You might be thinking of this: The Stars, Like Dust, by Isaac Asimov. First published as a serial in Galaxy magazine in 1951, and later reprinted as a book. A good example of the "space opera" subgenre of science fiction. As I describe it, you may detect a passing resemblance to some of the plot elements of the original Star Wars movie. (But I don't know whether George Lucas had ever read this particular novel before he started making that film.)
The leading man is Biron Farrill, a college student on Earth when we first meet him. He is the son and heir of a man called "the Rancher of Widemos," the most powerful nobleman on the planet of Nephelos. Nephelos is part of an empire dominated by the Tyranni (so called because they are the human population of the planet Tyrann).
Over the last few generations, the Tyranni have gradually conquered about fifty other human-colonized worlds, and in many cases they allowed members of the local "royal family" (or whatever it was called) to continue "ruling," as long as they paid their taxes and generally submitted to Tyranni law. Rulers of different worlds have different traditional titles which the Tyranni saw no need to change. On Rhodia, it's "the Director." On Lingane, it's "the Autarch." (I wouldn't be surprised if that last one is what you were thinking might have been "Plutocrat" before it was translated into Hebrew.)

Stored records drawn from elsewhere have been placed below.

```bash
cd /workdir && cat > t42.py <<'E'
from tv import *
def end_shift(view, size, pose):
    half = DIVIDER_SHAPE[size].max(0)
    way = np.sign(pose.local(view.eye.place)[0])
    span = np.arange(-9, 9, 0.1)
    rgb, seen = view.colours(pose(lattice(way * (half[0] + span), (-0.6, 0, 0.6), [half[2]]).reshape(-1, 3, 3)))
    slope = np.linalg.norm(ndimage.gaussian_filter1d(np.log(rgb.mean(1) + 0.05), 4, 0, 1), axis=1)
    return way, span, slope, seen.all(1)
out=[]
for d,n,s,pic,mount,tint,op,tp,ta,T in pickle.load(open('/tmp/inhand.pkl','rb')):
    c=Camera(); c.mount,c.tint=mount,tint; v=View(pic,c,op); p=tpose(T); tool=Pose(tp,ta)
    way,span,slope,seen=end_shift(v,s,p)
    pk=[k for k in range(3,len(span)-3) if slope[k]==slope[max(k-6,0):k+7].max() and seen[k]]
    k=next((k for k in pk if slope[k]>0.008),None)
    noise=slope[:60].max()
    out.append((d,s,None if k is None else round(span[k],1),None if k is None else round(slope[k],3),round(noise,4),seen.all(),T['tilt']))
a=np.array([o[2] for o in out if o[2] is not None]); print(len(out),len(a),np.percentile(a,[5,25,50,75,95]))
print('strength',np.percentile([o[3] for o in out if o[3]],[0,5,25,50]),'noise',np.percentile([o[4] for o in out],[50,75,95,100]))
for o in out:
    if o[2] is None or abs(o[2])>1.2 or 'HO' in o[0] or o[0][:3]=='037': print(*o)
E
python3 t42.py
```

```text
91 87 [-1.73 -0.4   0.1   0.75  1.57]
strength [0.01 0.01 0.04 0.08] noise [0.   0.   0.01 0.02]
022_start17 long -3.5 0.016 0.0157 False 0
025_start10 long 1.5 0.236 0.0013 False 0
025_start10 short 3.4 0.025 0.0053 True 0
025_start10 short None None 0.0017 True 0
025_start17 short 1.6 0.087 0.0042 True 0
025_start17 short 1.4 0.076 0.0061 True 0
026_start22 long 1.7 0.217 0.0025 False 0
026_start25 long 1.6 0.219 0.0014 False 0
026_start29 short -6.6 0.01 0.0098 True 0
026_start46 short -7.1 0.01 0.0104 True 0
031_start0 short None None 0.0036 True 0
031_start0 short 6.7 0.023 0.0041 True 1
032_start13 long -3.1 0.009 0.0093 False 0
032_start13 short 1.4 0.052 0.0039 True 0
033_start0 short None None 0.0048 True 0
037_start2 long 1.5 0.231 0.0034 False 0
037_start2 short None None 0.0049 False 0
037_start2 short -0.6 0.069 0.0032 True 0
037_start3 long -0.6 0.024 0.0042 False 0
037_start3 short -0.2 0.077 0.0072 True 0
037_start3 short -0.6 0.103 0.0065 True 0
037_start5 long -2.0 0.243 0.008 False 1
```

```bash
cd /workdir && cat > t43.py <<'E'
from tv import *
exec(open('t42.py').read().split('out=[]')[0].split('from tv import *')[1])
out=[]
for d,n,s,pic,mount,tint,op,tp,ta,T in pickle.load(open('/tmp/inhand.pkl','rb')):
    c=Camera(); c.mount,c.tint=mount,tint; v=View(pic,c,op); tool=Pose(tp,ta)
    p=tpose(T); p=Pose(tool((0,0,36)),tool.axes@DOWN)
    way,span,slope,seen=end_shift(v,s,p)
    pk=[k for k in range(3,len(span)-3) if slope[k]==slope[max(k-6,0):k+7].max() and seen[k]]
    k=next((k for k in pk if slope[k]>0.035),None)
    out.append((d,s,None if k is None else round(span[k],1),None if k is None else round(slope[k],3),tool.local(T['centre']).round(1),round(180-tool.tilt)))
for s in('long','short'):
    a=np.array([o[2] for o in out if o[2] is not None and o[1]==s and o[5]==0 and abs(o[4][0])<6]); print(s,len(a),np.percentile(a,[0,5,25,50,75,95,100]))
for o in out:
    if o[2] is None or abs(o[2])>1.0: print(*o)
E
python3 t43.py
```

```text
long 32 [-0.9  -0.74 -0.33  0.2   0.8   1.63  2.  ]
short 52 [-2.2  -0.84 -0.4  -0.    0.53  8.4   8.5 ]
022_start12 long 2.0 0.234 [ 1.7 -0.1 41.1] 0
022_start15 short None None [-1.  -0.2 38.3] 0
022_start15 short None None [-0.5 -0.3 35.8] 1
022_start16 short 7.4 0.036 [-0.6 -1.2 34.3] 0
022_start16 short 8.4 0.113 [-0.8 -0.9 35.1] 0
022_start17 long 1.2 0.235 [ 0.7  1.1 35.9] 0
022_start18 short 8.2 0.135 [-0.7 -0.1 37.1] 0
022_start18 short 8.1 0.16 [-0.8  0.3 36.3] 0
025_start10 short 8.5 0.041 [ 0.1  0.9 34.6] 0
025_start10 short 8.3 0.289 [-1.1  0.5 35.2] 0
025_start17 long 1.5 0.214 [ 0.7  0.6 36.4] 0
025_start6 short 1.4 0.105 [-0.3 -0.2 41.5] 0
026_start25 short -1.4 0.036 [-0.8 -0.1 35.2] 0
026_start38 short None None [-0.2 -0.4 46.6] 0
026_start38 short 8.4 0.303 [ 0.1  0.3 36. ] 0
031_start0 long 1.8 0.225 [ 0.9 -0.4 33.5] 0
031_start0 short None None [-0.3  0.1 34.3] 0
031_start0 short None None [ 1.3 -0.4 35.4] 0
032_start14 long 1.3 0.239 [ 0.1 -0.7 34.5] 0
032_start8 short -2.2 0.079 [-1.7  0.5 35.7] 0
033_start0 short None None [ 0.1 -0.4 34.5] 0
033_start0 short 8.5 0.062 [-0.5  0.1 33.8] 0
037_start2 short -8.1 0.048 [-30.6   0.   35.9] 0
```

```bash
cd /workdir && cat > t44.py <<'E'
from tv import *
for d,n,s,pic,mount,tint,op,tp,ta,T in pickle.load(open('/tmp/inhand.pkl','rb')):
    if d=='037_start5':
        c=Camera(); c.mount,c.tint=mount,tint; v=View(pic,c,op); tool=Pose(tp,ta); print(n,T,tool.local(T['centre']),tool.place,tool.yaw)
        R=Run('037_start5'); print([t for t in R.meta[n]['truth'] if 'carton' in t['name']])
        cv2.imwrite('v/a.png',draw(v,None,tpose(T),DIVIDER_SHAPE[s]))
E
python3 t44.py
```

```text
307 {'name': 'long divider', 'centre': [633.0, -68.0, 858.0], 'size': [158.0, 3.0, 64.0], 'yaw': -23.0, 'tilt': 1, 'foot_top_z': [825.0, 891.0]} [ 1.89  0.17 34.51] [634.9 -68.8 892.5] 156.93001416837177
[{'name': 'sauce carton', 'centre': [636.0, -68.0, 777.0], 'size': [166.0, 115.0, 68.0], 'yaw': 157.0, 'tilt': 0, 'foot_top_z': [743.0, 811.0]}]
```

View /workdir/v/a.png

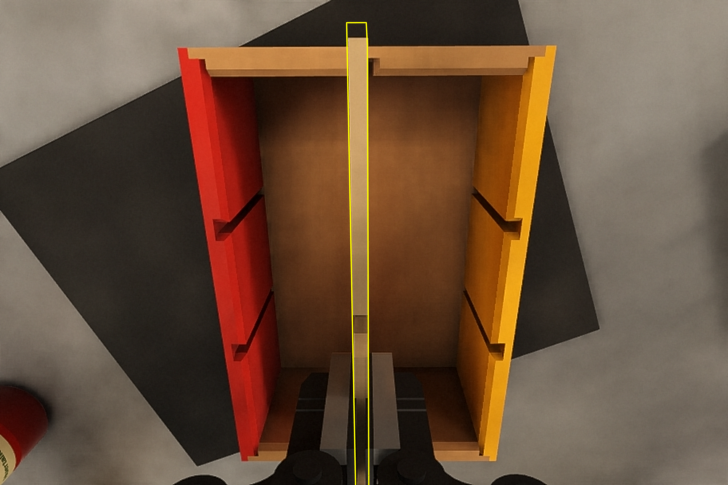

Biron visits Rhodia and begins to fall in love with Artemisia oth Hinriad, the beautiful daughter of the Director of Rhodia. (In other words, she is essentially a princess, although I don't recall if anyone calls her precisely that in the text.) Biron, Artemisia, and her "Uncle Gillbret" (actually her father's cousin, but she calls him "Uncle" since he's a generation older) all end up making a run for it in a small spaceship. Biron's father has recently been executed by the Tyranni because they had somehow learned that he was part of the inner circle of a group plotting a big rebellion. Artemisia is angry because her father has been ordered to have her marry a much older man who is a high-ranking official on Tyrann.
Gillbret thinks he can give them a good lead on how to find a world where the two youngsters will be beyond the reach of the Tyranni government. He has a strange story to tell about a time, decades ago, when he was the sole survivor in a badly damaged starship, and it somehow was knocked off course during a series of automated jumps through hyperspace, with the result that it ended up in orbit around an Earthlike planet which turned out to be the secret headquarters of a planned rebellion. Nothing overtly violent has happened yet -- apparently the rebel leaders are taking a very long time to make sure they have enough starships, heavy weaponry, trained military personnel, etc., to give them a favorable chance of winning when they finally make their big move against the Tyranni. Gillbret does not know the coordinates of this world he once visited (he was somehow returned safely home after his accidental visit), but a friend of his has a plan for ways to narrow the field in searching for that planet in a handful of star systems which might be where his damaged ship had ended up, way back when.
In other words, Gillbret is not an active member of the rebellion (and has a reputation of being an eccentric crackpot who shouldn't be taken seriously). But he could be called "a traitorous uncle" in the sense that he was going against the wishes of his ruler (Artemisia's father) by helping her escape from the arranged marriage to one of the Tyranni aristocracy.
Much of the book's plot involves the search for that world that serves as a secret rebel base (if it even exists -- the other characters only have Gillbret's unsupported word for it), with the Tyranni also hunting for it, and with various mysteries, accusations, betrayals, captures, and so forth happening on a regular basis to spice up the plot. In the end, Biron Farrill does some clever reasoning and figures out where the rebels have been headquartered all along. The rebellion does not begin at once, but we are led to believe that the time is fast approaching.